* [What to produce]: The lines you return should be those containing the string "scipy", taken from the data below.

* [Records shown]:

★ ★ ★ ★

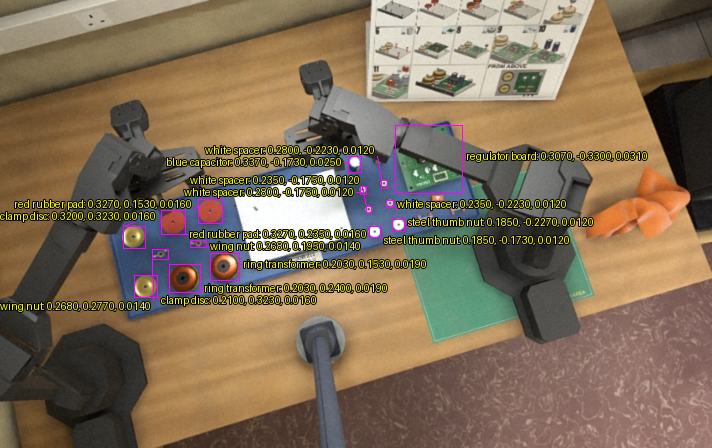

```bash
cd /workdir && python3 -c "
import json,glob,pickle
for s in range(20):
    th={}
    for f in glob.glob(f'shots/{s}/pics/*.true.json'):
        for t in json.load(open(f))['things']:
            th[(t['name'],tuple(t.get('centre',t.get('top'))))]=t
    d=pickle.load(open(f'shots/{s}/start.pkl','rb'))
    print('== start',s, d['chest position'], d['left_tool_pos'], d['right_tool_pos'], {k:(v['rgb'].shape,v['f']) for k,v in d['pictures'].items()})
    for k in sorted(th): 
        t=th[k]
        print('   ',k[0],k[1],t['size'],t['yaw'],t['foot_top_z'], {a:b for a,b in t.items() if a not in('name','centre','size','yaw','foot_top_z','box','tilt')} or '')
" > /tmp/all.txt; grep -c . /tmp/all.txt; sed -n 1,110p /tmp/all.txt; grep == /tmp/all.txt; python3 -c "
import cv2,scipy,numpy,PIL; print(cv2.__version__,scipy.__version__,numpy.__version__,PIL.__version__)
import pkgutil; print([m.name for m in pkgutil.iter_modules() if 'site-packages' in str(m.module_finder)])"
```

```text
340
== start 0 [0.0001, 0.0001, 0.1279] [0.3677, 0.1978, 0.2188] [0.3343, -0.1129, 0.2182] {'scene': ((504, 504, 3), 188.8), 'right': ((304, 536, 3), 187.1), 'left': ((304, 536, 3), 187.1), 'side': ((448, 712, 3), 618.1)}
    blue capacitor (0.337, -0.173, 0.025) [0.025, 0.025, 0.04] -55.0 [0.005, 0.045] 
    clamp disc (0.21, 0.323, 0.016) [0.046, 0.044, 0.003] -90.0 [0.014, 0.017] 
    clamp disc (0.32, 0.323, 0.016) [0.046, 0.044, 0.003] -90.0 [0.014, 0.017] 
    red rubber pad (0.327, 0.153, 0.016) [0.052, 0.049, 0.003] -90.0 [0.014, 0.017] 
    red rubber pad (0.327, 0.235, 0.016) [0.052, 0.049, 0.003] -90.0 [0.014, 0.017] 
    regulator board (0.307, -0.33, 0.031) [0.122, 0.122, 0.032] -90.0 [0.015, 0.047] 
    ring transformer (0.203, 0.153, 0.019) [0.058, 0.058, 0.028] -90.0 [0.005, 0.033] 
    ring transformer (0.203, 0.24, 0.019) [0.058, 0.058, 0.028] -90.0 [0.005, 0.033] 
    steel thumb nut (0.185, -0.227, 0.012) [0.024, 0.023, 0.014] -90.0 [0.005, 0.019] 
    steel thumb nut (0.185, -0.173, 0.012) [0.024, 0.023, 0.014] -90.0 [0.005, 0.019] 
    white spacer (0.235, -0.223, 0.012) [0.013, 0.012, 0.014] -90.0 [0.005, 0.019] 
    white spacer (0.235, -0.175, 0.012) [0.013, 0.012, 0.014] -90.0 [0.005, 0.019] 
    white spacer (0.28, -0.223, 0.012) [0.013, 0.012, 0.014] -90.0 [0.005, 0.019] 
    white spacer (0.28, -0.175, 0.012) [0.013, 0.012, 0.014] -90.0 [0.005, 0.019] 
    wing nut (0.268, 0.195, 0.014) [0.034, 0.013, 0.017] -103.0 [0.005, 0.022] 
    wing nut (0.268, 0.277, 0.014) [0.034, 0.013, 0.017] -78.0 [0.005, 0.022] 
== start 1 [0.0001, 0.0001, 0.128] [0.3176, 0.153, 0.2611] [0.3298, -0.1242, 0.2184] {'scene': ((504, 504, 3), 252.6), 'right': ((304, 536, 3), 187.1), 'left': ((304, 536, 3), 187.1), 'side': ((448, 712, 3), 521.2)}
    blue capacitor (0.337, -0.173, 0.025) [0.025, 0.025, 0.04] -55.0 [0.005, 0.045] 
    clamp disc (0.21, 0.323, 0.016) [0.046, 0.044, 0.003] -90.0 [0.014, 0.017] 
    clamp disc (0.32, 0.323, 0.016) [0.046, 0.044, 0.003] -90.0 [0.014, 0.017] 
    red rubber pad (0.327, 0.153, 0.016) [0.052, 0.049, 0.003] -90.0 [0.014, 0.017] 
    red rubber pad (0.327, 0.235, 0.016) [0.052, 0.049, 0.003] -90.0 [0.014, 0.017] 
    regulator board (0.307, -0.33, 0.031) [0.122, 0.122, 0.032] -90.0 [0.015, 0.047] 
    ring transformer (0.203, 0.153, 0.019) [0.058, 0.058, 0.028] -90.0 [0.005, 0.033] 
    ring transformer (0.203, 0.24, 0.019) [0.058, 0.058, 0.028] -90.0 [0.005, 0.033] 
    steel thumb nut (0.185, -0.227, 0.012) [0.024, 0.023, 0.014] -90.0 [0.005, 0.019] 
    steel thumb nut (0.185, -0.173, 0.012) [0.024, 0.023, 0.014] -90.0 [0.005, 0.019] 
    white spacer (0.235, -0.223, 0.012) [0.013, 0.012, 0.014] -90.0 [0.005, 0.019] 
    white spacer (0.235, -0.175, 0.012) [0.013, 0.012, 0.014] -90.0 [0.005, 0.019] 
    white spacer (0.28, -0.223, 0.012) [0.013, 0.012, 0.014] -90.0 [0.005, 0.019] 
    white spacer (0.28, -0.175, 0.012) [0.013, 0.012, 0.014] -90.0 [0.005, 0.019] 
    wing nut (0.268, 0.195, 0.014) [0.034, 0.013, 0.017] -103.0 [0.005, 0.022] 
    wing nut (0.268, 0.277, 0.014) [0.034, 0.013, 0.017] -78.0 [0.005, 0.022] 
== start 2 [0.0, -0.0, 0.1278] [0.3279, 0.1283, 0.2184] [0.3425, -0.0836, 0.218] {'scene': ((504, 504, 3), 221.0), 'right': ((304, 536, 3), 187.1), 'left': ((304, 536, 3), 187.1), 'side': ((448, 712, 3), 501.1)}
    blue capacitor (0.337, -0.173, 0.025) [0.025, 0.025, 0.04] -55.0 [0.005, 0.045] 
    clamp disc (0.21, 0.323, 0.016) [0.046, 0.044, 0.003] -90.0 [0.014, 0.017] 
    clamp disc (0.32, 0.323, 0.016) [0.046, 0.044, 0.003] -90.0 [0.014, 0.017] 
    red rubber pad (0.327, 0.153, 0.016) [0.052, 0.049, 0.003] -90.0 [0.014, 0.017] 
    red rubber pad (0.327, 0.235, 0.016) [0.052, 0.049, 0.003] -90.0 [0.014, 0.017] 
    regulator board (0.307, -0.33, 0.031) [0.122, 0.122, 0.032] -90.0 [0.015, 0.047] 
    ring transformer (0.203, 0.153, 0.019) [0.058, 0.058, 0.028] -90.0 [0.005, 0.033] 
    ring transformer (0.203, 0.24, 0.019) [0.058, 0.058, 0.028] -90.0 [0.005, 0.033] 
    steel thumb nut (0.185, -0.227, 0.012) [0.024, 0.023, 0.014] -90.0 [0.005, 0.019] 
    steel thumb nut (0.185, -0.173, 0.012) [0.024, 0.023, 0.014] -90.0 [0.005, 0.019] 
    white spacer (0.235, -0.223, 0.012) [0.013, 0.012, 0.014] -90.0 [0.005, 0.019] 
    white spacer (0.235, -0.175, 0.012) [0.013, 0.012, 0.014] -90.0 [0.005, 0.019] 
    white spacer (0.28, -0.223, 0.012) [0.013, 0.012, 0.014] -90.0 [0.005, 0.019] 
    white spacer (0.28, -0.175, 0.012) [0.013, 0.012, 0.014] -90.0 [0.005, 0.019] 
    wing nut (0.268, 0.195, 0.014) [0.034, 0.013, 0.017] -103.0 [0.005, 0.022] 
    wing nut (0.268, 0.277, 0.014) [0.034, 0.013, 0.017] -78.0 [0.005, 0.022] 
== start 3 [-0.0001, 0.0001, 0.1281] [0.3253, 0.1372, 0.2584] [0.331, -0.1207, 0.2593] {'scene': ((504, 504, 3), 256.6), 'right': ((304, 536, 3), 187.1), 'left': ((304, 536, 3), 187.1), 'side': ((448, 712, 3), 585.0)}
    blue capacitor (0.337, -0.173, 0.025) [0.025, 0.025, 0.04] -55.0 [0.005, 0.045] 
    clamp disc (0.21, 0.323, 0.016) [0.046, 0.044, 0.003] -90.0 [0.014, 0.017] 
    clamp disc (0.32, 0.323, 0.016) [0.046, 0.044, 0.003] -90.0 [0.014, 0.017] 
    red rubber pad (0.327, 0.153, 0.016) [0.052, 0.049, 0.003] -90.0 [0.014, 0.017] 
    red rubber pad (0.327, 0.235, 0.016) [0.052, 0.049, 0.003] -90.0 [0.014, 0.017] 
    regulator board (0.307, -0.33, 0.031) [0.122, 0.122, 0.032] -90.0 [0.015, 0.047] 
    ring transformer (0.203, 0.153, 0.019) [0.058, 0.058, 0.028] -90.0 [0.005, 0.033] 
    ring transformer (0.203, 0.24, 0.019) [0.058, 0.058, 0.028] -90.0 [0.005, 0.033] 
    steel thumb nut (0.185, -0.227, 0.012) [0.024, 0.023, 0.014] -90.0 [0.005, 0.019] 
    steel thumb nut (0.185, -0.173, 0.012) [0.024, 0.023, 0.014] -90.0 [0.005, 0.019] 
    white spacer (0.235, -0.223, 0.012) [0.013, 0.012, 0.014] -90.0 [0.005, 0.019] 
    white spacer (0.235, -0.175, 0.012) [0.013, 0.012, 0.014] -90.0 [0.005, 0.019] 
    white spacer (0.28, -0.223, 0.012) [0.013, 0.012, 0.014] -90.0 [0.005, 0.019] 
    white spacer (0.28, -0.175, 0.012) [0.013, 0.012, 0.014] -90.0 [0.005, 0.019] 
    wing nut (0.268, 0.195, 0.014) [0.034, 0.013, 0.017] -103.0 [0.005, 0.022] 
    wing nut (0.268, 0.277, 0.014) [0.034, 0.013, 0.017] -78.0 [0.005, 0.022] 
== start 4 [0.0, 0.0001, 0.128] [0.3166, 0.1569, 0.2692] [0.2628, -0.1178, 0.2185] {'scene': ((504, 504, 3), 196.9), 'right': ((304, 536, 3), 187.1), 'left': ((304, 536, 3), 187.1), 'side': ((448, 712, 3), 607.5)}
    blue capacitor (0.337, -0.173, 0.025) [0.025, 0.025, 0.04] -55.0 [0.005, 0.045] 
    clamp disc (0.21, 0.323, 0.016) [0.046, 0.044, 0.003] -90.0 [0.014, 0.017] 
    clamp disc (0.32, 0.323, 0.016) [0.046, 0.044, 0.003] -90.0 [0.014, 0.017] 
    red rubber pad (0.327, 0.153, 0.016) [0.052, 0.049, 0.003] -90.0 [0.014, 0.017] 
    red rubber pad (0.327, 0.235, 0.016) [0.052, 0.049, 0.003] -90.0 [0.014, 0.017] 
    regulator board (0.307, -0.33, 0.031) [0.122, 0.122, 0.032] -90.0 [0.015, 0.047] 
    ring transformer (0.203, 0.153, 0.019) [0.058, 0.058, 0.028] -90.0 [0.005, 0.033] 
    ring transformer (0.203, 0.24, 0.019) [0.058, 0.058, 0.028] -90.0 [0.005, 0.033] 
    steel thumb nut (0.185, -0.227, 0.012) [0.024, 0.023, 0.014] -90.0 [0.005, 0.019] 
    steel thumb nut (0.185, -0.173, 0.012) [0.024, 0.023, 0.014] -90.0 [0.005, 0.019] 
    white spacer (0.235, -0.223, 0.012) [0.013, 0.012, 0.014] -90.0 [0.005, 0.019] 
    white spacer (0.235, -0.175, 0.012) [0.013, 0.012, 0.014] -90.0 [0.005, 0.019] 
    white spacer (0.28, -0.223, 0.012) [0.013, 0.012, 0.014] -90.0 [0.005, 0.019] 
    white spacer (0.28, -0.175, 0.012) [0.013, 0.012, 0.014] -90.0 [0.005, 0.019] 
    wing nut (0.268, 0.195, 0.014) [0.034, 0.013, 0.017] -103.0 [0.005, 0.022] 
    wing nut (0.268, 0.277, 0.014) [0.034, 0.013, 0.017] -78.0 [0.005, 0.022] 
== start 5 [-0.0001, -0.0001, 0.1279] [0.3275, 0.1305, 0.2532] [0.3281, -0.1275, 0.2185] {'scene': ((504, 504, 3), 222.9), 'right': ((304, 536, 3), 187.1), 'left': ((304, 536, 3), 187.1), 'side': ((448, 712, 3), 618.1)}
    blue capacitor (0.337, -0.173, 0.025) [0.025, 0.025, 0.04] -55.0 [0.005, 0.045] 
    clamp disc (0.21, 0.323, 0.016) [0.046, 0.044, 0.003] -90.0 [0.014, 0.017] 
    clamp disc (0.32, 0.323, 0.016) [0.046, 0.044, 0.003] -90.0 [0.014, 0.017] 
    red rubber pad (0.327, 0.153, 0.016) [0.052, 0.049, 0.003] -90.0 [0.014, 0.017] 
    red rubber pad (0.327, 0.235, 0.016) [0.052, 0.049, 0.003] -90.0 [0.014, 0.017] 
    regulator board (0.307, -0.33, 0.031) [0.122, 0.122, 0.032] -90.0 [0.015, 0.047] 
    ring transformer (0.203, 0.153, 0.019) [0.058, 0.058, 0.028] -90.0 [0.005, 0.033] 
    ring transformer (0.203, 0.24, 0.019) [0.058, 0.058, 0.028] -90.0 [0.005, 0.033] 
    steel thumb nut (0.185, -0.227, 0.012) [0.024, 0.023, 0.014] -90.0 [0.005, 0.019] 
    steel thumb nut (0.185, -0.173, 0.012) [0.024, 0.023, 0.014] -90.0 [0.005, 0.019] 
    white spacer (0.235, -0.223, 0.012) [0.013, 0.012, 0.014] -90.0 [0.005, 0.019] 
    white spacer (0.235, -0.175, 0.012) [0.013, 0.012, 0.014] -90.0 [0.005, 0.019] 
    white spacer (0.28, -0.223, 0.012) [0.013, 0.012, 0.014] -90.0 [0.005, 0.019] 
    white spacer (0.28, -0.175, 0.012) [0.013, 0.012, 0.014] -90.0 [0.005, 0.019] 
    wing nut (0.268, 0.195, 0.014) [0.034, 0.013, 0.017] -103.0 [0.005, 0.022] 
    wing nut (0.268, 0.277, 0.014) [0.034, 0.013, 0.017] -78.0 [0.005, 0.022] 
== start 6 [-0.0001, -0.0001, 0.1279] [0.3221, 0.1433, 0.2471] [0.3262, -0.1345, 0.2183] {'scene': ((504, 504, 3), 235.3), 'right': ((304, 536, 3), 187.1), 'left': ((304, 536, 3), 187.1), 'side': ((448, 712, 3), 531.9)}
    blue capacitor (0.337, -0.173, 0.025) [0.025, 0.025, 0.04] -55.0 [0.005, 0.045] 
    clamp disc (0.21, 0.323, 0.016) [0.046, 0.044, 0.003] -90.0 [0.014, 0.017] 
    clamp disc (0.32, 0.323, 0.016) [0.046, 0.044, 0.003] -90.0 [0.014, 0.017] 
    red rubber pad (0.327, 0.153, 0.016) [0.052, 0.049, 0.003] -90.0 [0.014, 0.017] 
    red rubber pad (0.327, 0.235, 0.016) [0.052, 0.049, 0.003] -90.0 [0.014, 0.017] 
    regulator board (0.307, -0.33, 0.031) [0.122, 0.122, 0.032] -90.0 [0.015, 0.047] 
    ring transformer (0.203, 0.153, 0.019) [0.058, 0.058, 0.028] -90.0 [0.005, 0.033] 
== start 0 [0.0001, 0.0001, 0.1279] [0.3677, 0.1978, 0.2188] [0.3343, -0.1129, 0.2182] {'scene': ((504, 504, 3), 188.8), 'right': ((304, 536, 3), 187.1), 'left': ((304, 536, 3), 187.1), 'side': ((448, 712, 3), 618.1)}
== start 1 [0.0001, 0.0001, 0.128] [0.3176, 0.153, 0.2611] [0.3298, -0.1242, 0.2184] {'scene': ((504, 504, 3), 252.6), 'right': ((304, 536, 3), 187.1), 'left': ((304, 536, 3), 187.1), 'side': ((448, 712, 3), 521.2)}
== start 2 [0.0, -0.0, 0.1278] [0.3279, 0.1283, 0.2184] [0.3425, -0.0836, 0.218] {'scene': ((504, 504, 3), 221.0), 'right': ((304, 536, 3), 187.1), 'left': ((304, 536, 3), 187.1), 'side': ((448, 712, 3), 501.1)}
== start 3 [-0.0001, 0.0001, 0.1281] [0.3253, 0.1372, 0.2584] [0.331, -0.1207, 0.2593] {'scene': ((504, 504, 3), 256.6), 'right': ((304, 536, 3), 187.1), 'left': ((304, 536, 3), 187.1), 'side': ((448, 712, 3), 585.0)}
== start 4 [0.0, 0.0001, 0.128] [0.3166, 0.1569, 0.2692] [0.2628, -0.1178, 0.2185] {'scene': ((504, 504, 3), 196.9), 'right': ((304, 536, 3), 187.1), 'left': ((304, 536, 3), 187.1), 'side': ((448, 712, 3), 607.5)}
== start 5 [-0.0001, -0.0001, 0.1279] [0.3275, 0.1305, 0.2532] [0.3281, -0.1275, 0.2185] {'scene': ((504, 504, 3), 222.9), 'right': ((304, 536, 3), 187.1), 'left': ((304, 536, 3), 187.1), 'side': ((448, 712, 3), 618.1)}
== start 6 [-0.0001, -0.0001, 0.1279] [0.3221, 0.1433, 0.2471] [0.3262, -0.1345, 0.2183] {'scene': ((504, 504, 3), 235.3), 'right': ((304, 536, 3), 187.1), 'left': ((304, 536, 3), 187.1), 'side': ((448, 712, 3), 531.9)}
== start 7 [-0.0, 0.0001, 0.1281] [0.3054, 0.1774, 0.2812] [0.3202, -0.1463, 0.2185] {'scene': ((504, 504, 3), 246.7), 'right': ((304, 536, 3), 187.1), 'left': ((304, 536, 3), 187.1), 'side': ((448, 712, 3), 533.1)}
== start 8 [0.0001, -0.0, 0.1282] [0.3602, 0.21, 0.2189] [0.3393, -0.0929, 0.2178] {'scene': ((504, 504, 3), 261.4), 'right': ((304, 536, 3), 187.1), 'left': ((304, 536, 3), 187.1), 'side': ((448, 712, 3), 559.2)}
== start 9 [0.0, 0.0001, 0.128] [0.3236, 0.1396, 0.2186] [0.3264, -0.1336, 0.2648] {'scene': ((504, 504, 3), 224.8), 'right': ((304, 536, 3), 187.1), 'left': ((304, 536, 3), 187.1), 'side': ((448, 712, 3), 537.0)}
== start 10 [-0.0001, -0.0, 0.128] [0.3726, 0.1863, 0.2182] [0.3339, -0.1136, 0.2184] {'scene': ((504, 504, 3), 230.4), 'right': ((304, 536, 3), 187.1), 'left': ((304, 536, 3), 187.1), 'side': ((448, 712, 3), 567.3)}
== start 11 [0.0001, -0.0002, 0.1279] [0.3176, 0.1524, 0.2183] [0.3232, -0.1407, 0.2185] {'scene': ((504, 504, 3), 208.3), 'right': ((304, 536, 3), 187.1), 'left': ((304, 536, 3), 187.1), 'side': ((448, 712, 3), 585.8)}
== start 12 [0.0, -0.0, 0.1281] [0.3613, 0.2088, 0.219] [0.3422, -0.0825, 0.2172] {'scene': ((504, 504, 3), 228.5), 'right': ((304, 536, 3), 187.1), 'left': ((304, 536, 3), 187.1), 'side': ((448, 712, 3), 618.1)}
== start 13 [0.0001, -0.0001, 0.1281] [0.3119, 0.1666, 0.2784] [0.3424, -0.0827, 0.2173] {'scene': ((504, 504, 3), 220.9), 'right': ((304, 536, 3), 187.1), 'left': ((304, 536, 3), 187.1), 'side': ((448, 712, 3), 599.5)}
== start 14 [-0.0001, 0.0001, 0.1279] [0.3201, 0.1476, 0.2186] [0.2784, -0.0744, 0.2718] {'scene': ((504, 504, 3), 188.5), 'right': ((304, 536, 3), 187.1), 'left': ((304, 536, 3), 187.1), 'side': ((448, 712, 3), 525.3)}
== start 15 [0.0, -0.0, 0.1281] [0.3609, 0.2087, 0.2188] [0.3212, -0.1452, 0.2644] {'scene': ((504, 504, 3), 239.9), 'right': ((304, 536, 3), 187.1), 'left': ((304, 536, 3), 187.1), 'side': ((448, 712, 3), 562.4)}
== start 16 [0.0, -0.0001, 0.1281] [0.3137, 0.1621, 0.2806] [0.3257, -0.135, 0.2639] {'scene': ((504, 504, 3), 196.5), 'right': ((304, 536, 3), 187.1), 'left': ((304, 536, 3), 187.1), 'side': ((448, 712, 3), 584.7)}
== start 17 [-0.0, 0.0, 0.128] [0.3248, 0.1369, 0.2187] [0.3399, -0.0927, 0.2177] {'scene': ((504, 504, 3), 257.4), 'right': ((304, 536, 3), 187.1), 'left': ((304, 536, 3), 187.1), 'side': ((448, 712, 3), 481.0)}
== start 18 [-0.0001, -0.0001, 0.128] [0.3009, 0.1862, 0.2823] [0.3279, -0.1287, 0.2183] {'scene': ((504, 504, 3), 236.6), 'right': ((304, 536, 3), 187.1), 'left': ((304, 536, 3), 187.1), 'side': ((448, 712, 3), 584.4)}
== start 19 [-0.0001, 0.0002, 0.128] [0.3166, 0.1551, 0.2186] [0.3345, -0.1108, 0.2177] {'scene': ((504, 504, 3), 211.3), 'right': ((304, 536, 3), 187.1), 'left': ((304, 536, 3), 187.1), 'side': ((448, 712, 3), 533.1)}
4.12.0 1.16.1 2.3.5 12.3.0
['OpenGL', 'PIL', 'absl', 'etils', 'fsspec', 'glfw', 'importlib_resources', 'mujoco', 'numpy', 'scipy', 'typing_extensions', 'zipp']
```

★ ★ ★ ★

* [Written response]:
import cv2,scipy,numpy,PIL; print(cv2.__version__,scipy.__version__,numpy.__version__,PIL.__version__)
['OpenGL', 'PIL', 'absl', 'etils', 'fsspec', 'glfw', 'importlib_resources', 'mujoco', 'numpy', 'scipy', 'typing_extensions', 'zipp']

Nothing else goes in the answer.